Presence of God – Jesus, meek and humble of heart, make my heart like unto Thine.
Temperance makes man master of himself by controlling the passions of concupiscence; meekness makes him master of himself by controlling the impulses of anger. The great value of this virtue lies in the fact that it assures the soul of that inner peace which is so necessary in order to fulfill serenely all its duties toward God and toward the neighbor. The soul, when upset by resentments and anger, is unable to see things in their true light, to form unbiased judgments, to make wise decisions, or to keep words and actions within the limits of courtesy and kindness. A person’s manner becomes brusque, unrestrained, and often unjust, provoking displeasure in others; charity is cooled and harmonious relationships are disturbed. Unrestrained anger clouds the mind, preventing it from recognizing God’s will, and thus making the soul swerve from the line of duty to follow the impulses of the passions. It is the task of meekness to moderate and calm all such movements of passion by giving the soul mastery of itself, enabling it to remain tranquil, even in difficult or irritating circumstances. “Let us be very meek toward everyone,” exhorts St. Francis de Sales, “and take care that our heart does not escape from our hands; therefore, let us place it every morning in an attitude of humility, meekness and tranquility. Perfect equanimity, meekness and unalterable graciousness are virtues more rare than perfect chastity and are most desirable.” In order to keep our heart free from the movements of anger, we should be prompt in restraining them as soon as they appear, because if we favor them, even a little, they will at once gain strength, and it will be much more difficult for us to overcome them. Constant fidelity in repressing every feeling of anger will gradually bring us to the enjoyment of the sweet fruit of meekness: “The meek shall inherit the land, and shall delight in abundance of peace” (Psalm 37:11).
“O Jesus, meekest Lamb, who being cursed did not curse, who suffering injuries did not threaten, who receiving the greatest contempt, answered with divine meekness or preserved an admirable silence, help me to follow Your example, to repress my anger, to embrace meekness, and armed with patience, to suffer willingly any labor so that I may come to enjoy eternal repose with You” (Venerable Leo Du Pont [known as the Holy Man of Tours and, also, The Apostle of the Holy Face]).

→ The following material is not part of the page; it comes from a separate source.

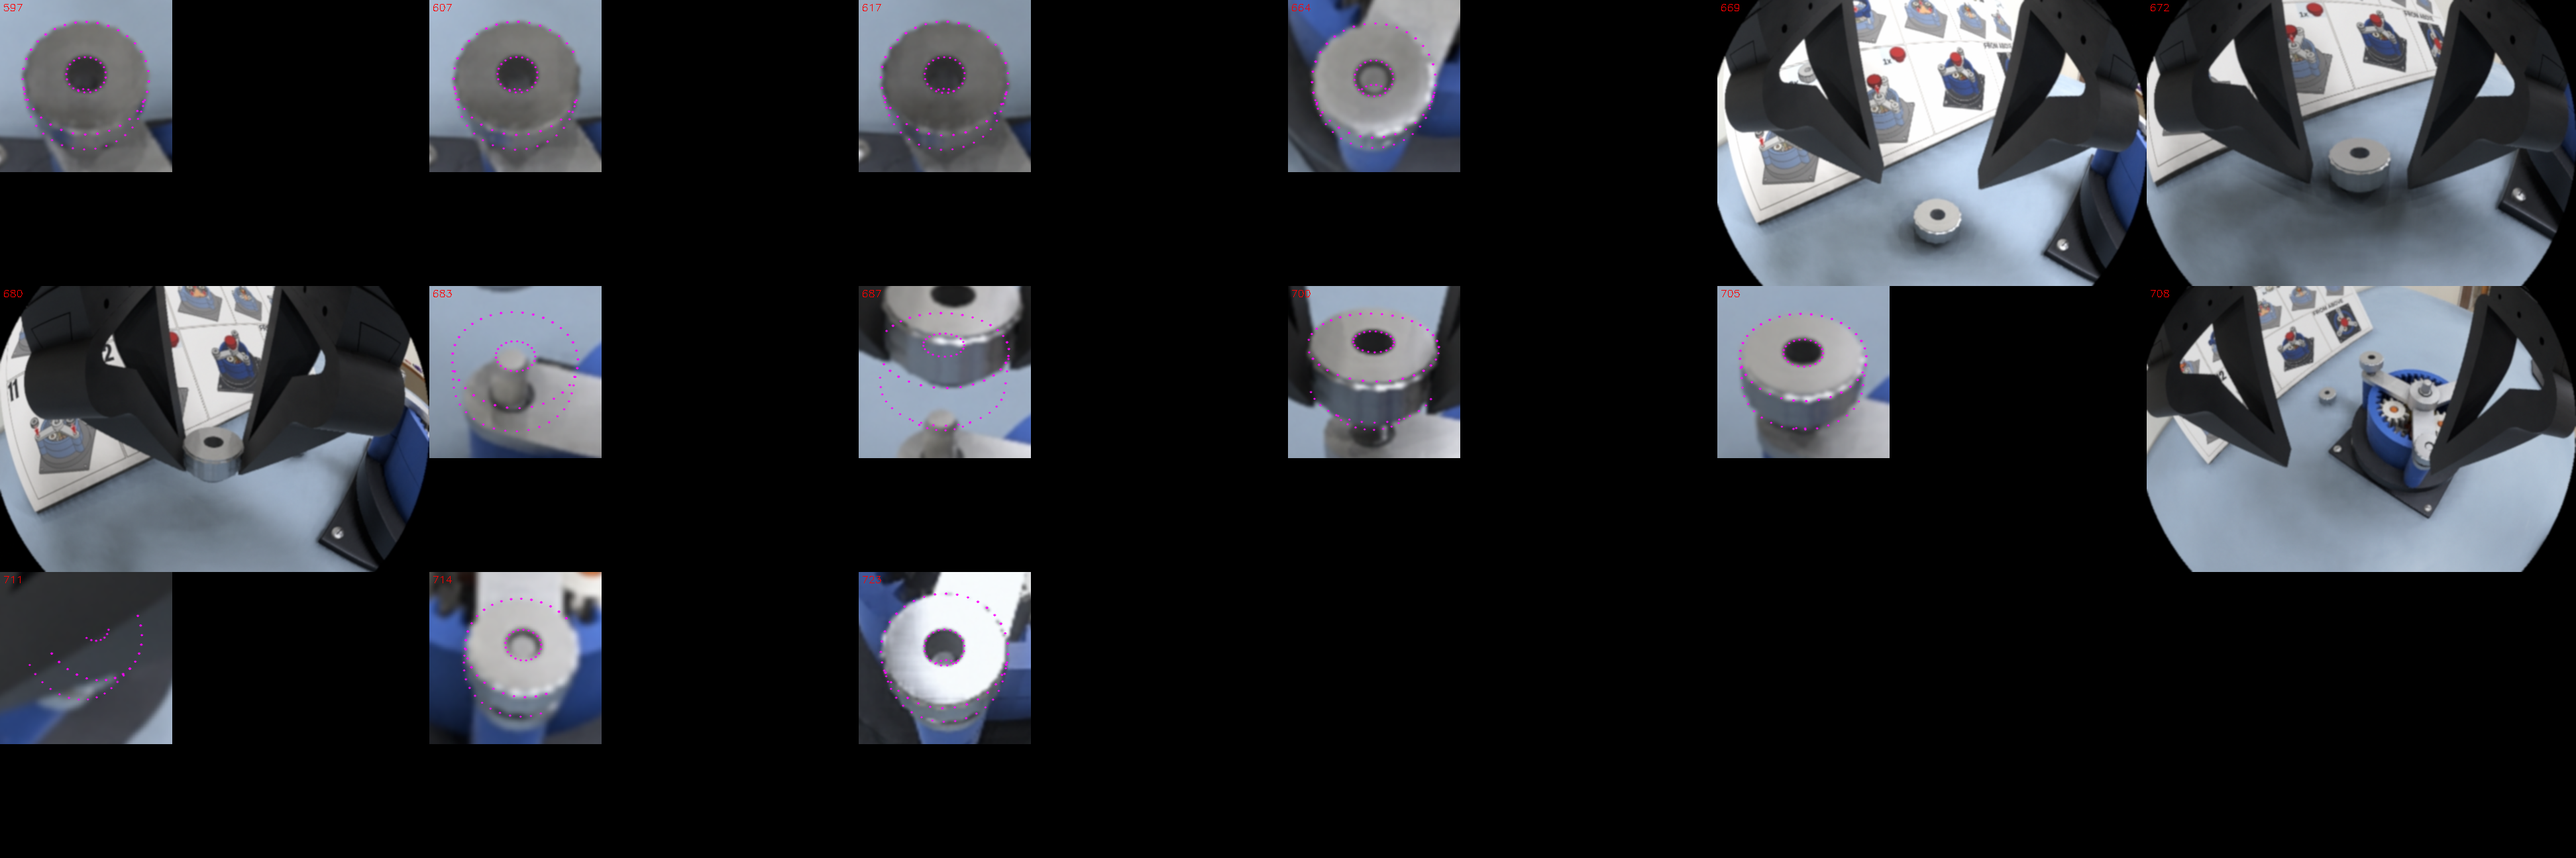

“O Lord, with Your help, I desire especially to practice meekness and resignation to Your will, not so much in extraordinary matters as in the events and vexations of everyday life.
“As soon as I notice anger rising within me, I will gather my strength, not impetuously but gently, not violently but sweetly, and I will endeavor to restore peace to my heart. But knowing well that I can do nothing by myself, I will take care to call upon Your aid as the Apostles did when they were harassed by the tempest and buffeted by the angry waters. O Lord, would You allow me to invoke You in vain? Deign to hasten to help me at such times; command my passions to subside, raise Your hand in blessing, and a great calm will follow. Teach me to be meek toward all, with those who offend or oppose me, and even with myself, not becoming angry with myself because of my frequent relapses and defects. When I find that I have fallen, in spite of my efforts, I will meekly rise again and say, ‘Come, my poor heart. Behold, we have fallen again into the ditch which we have so often resolved to avoid. Let us rise now, and leave it forever. Let us have recourse to God’s mercy; let us place our hopes in it, and it will help us.’ Trusting in You, O Lord, I will begin again, and keep to the path of humility and meekness” (St. Francis de Sales).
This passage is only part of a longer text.